Bike Overnight to Ainsworth (Columbia Gorge), 30-31 March 2019

It’s been a while. Too long. My last bike camping excursion was in mid-October to Oxbow, and that was under less than optimal conditions, as I was getting sick. We’ve had some choice weather this past March, but it seemed like a lot of the good days (warm and sunny) also were really windy. To top that off, I’d been seeing reports of other people’s bike camp outs, and I was getting jealous.

So I was eagerly watching the forecast for the last weekend of March. The nice weather window would be closing, as a week of unsettled weather was promised for the beginning of April. But the weekend forecast kept on getting better and better, two full days of temps in the mid-to-upper 60’s, clear skies, and calm winds.

I chose Ainsworth State Park in the Columbia Gorge as my destination. I haven’t camped out there since 2017, which is a very long time for me. That’s because the devastating Eagle Creek Fire that happened at the end of summer 2017 pretty much closed most access to the Gorge for 2018. Riding into the Gorge has been “my jam” since about 2006, so I really wanted to get back out that way, especially to see how things looked.

There’s a big reason why the Gorge is my jam: accessible scenery. Ainsworth is about a 34 mile ride from my house. In that 34 miles I get to witness the majesty of the Gorge from viewpoints like Women’s Forum and Crown Point, and big and beautiful waterfalls like Latourell, Wakeenah, Horsetail, and Multnomah. I can find better camping in other locations, but I won’t get the same type of ride.

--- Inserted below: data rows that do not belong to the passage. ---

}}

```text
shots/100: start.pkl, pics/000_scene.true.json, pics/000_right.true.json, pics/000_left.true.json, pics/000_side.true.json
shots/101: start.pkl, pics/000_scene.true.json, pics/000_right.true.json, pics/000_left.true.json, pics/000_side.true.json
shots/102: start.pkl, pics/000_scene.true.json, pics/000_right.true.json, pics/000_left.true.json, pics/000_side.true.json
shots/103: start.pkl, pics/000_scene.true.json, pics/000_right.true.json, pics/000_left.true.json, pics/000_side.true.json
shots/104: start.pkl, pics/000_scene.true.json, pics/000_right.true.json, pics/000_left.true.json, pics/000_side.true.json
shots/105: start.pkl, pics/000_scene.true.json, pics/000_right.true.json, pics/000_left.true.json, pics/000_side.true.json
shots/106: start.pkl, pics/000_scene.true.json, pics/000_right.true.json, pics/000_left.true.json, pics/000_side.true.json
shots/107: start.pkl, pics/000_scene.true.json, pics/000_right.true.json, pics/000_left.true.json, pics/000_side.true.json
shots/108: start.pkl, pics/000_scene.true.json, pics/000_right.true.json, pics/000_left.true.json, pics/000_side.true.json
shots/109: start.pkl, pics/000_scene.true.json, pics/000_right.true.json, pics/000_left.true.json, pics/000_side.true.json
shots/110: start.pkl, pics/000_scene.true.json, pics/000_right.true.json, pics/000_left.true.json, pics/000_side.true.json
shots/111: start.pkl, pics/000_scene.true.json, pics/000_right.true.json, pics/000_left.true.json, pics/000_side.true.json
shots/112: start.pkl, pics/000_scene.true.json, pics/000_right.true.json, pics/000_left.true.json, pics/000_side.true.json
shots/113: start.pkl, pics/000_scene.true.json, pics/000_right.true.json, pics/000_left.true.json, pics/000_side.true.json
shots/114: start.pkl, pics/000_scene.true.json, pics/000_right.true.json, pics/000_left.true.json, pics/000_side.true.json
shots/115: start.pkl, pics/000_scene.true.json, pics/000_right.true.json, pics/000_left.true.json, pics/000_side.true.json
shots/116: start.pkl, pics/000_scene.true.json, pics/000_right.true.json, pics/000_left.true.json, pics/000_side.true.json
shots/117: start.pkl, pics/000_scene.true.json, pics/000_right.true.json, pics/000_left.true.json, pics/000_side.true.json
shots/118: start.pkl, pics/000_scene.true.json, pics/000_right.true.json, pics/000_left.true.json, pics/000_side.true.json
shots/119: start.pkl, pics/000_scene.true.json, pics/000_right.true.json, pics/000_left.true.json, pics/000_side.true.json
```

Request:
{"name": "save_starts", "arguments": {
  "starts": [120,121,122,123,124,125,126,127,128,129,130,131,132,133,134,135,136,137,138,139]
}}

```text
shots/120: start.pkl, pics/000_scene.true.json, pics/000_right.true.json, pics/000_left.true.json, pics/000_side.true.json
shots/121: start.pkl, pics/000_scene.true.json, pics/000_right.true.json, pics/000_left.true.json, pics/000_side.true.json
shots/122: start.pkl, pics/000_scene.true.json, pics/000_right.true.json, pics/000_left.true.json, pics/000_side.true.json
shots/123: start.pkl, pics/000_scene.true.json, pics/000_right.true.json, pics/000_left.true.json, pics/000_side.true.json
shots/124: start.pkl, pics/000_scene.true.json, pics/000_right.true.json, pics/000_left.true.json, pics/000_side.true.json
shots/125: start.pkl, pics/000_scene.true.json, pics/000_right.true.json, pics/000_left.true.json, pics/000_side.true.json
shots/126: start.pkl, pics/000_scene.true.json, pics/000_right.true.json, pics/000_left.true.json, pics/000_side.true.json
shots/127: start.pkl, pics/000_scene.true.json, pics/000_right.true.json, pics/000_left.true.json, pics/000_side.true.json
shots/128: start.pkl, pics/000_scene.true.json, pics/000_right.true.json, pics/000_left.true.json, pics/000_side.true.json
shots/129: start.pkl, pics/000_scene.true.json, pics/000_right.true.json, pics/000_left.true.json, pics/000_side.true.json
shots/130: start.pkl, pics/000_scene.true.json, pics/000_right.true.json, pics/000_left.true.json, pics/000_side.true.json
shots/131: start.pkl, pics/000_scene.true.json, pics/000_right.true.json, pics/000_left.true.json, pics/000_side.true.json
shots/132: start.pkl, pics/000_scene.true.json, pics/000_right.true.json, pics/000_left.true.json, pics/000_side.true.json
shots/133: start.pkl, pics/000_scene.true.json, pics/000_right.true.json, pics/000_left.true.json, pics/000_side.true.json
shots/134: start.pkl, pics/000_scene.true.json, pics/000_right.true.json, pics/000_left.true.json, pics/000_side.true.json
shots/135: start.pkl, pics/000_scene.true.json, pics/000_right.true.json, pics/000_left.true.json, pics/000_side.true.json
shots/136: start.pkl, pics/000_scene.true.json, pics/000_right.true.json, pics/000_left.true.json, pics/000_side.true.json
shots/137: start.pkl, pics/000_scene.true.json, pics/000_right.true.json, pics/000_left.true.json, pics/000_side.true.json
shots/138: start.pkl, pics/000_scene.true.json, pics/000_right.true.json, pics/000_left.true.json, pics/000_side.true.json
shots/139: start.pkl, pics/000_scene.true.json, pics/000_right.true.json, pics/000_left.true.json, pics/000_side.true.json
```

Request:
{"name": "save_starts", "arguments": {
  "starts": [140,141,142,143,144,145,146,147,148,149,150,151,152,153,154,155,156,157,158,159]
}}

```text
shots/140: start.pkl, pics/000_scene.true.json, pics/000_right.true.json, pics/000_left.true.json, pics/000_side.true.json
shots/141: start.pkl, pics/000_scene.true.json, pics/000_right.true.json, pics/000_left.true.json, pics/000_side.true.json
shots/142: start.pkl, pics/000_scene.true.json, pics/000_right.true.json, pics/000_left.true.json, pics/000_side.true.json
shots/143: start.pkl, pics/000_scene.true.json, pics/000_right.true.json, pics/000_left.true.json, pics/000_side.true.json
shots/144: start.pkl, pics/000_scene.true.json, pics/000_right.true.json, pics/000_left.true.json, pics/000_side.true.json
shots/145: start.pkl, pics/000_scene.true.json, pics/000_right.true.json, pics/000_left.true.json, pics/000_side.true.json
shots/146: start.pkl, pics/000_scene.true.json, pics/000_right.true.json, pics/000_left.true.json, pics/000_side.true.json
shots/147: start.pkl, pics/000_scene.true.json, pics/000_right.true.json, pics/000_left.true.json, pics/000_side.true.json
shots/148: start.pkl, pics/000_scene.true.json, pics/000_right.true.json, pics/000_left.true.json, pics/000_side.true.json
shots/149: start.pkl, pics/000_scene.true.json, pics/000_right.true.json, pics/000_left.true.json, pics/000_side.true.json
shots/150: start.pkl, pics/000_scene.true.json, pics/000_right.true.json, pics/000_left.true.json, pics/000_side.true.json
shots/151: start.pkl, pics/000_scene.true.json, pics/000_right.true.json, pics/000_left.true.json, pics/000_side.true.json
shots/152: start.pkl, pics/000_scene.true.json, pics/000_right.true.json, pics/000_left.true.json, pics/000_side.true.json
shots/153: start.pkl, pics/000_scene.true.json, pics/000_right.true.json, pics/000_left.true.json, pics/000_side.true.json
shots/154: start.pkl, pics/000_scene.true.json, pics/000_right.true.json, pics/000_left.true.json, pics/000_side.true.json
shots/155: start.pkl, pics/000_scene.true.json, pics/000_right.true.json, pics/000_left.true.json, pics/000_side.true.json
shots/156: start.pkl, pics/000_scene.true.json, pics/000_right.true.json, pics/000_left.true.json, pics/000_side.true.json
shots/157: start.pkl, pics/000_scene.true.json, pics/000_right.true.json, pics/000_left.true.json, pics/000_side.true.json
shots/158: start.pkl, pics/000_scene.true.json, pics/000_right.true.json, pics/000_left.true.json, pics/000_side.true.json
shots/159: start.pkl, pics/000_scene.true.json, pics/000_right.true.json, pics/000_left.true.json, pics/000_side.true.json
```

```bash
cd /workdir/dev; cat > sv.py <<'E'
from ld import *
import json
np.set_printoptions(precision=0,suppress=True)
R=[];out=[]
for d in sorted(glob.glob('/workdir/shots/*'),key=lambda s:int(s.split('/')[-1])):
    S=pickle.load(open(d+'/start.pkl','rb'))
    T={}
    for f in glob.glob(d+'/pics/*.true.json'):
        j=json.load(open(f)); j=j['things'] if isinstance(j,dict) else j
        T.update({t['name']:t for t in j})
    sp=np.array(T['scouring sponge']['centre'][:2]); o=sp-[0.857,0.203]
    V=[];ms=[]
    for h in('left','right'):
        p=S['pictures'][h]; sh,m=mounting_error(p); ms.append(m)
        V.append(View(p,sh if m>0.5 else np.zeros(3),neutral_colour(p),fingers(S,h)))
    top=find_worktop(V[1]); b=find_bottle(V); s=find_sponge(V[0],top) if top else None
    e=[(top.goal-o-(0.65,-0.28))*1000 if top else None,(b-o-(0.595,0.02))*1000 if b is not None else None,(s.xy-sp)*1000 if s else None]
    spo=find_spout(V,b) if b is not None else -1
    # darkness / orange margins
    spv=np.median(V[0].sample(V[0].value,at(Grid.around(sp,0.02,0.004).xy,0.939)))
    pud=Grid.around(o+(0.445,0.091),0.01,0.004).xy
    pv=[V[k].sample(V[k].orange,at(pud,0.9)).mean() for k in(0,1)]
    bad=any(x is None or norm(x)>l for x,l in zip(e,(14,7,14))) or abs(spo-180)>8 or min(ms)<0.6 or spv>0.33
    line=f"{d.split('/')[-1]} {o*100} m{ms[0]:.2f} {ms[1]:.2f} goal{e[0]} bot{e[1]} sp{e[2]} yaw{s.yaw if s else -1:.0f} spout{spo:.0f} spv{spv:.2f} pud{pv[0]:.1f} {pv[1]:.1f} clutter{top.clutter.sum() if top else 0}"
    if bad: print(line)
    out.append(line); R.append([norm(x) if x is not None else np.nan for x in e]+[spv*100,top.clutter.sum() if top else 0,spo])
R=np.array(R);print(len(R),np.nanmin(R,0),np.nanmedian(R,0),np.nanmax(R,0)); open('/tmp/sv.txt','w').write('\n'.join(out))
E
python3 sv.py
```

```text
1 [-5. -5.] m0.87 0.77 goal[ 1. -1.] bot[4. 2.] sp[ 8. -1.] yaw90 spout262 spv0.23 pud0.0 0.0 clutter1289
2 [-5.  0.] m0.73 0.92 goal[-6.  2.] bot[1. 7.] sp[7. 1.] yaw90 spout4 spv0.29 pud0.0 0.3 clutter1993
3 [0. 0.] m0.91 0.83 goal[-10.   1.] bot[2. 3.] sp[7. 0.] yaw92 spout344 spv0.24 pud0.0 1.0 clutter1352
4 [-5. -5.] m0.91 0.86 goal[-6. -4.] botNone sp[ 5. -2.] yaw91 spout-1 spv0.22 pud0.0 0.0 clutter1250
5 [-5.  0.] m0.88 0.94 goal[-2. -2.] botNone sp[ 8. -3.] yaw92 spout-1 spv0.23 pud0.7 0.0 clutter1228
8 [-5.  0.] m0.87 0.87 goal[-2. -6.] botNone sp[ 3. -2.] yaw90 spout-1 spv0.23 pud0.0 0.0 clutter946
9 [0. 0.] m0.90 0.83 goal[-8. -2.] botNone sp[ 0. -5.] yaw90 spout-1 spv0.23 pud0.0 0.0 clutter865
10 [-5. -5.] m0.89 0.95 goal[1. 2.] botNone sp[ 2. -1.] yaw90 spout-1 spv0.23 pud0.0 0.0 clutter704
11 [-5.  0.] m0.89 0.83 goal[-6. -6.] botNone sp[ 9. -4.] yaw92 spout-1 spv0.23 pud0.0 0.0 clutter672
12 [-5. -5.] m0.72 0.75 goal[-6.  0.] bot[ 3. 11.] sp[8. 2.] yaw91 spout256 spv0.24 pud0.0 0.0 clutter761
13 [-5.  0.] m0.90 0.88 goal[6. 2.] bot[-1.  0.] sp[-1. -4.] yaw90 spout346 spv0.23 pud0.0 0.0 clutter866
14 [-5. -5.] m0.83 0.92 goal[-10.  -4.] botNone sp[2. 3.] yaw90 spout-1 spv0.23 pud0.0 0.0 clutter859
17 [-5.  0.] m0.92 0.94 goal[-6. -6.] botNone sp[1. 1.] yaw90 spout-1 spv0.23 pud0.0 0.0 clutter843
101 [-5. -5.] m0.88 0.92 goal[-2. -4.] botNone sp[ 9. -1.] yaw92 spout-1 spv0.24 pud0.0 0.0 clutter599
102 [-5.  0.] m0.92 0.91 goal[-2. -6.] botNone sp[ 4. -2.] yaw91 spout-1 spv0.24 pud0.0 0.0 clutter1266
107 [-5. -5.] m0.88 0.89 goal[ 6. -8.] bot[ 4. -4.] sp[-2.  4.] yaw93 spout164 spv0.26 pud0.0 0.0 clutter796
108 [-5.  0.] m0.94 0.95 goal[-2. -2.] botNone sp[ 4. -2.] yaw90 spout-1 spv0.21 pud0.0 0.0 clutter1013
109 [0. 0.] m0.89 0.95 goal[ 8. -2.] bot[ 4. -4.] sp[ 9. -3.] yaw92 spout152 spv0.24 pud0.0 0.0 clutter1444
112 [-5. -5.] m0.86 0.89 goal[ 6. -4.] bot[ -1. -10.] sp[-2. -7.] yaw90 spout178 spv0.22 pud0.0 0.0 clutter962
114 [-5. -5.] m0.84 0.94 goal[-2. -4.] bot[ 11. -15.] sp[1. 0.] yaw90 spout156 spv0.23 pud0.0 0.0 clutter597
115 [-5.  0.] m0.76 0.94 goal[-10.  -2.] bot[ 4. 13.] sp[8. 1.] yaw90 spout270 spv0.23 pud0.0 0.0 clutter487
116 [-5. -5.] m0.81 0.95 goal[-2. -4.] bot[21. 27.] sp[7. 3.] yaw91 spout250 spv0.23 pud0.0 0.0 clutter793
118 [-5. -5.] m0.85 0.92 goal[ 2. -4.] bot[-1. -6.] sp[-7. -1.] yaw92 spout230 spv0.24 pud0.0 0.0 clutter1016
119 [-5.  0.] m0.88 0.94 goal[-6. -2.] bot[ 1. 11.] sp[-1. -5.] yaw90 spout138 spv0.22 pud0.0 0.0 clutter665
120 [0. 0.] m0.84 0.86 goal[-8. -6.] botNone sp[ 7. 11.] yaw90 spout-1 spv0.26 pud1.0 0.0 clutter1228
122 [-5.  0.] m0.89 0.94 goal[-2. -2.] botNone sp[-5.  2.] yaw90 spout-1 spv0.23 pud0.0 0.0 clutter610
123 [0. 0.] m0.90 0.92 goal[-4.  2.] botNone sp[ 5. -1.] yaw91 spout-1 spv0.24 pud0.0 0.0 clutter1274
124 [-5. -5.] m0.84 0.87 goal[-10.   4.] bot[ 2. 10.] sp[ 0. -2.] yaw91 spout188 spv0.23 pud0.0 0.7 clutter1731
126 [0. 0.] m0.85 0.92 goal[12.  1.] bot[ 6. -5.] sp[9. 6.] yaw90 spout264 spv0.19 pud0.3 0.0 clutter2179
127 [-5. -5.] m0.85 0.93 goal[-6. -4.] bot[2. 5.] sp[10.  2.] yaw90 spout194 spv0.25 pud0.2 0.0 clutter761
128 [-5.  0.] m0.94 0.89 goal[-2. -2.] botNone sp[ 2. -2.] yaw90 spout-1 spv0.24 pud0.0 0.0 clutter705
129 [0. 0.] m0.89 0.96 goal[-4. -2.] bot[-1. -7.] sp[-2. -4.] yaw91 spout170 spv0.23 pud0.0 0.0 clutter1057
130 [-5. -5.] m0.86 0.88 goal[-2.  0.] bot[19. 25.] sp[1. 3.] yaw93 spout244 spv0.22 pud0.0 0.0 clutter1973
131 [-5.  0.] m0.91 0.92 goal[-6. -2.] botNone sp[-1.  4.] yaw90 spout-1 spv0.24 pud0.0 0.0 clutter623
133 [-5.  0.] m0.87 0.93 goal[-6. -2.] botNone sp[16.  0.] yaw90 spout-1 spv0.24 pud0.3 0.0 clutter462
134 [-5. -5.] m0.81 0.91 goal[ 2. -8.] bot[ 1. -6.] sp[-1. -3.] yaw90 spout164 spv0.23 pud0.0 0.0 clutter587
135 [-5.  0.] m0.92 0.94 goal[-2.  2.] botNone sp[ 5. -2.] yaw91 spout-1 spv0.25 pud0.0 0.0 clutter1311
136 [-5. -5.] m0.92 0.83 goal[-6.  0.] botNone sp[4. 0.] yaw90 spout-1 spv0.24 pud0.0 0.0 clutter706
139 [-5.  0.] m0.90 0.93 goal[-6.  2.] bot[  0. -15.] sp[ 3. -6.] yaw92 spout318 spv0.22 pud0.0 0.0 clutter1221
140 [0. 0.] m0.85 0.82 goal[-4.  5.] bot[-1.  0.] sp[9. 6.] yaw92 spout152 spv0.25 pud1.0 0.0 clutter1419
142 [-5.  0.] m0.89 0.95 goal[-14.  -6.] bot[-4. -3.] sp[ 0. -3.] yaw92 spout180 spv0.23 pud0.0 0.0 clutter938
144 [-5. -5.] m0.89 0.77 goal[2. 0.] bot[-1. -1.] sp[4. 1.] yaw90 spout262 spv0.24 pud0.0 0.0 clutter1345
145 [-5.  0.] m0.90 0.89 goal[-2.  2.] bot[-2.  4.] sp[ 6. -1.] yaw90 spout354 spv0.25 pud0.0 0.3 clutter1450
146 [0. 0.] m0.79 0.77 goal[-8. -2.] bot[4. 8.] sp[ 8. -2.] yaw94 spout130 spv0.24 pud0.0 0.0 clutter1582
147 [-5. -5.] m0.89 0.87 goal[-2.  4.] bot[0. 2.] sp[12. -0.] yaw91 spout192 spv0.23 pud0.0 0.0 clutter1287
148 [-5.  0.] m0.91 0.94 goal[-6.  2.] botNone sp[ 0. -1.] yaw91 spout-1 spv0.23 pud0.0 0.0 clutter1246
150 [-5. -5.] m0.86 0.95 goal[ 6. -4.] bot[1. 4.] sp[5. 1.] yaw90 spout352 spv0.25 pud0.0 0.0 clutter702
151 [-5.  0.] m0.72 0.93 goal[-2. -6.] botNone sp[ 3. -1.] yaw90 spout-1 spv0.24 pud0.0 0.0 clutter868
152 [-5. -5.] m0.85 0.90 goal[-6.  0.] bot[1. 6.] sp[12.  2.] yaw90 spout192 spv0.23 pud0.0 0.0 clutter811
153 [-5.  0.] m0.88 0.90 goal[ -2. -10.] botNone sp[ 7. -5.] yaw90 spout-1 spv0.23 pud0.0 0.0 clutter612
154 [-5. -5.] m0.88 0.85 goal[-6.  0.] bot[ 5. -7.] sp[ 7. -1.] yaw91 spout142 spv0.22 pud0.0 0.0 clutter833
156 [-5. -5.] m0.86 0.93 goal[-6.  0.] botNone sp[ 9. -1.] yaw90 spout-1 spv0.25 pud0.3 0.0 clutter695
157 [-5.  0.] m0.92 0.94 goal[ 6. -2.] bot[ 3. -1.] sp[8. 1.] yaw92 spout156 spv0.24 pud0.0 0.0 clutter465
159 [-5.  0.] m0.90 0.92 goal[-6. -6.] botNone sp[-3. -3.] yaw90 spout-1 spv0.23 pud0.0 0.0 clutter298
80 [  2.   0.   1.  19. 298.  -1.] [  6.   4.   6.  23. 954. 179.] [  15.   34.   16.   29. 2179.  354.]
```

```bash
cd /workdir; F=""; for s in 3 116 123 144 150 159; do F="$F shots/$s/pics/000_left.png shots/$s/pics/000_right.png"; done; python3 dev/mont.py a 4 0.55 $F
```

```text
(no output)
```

I took off from my house in the North Tabor neighborhood around noon on Saturday March 30th. Yeah, I should have taken off earlier, but I knew I didn’t have a long ride. Plus, after six months of not camping, it took a little bit longer than expected to get everything together.

The first third of the ride is not exciting, a trek through the eastern suburbs on busy roads. I could have just taken the light rail to shave off some of the riding, but it wouldn’t have shaved off much time, so I rode instead. Plus, I needed the riding, after a lack of long rides over the winter.

But then I crossed the Sandy River just east of Troutdale, and things got much better. Now I was in the country. A smile came across my face. The road was busy, as to be expected on a nice weekend, but I tried to not let it bother me too much. The sites along the way were humming with tourists. So my stops were pretty perfunctory, just enough time to savor the moment and head on. (And there’s lots of moments to savor!)

I didn’t see much evidence of the fire. The only noticeable places were the last four miles of the ride, between Multnomah Falls and Ainsworth. Here, the fire came down to the road. I saw plenty of blackened tree trunks. There were a few spots of clear cuts. And the area around Oneonta Gorge and Tunnel were closed off from the damage. I’m sure I’d see more evidence of fire if I continued further east (the fire began seven miles east of Ainsworth). But I was happy that the fire didn’t devastate everything.

I rolled into Ainsworth State Park around 5:30 PM. The park was busy, but not full. And to my surprise, I found actual hiker/biker sites! This is new. I typically try to get a spot in the wooded tent loop, since the unofficial hiker/biker over the past few years has been a grassy field near the horseshoe pits. But Oregon State Parks went ahead and built a true hiker/biker area, with several spots for tents and “hitching posts” to lock up bikes. But it still feels “undone” as there’s a fire pit with bench but no picnic table. Also, some food storage lockers would be a nice touch. Still, it’s a nice start.

What was more surprising was the lack of other cyclists. A nice March weekend at the end of spring break just seemed to be tailor made for a bike overnight. Maybe folks went elsewhere? So I enjoyed the semi-quiet* evening by myself, looking up to the starry sky while trying to get something on the Shortwave radio.

I awoke around 8 AM, made breakfast, and broke down camp. The ride back home was nice and pleasant, a bit less crowded than Saturday because I was passing through a lot of the area early. Still, Multnomah Falls and the Angel’s Rest Trailhead were choked with cars. (I watched a couple sheriffs ticketing badly parked vehicles.) Even though the ride through this zone is relatively short (about fifteen miles), with all the stops it feels like it takes all day. I got to Crown Point (13 miles in) at about 1:30 even though I left camp before 11 AM!

I got into downtown Gresham around 3 PM and had a late lunch and a long break. By then I was getting tired, so I opted to cut the ride short and take the MAX back home.

It was a great first camping trip of 2019! Everything worked, and I remembered most everything needed (except for coffee, but thankfully I had a few emergency VIA pouches packed in the kit.) And the Bantam worked like a dream. Now I’m really looking forward to more bike camping and touring!

*The biggest drawback of camping in the Gorge on the Oregon side is the proximity of I-84 to most campgrounds. And the Union Pacific mainline is just a couple hundred yards away, so you’ll hear trains day and night. Thankfully it’s not as bad as Viento State Park, where the tracks go right through the campground, meaning one gets to hear train horns all the time!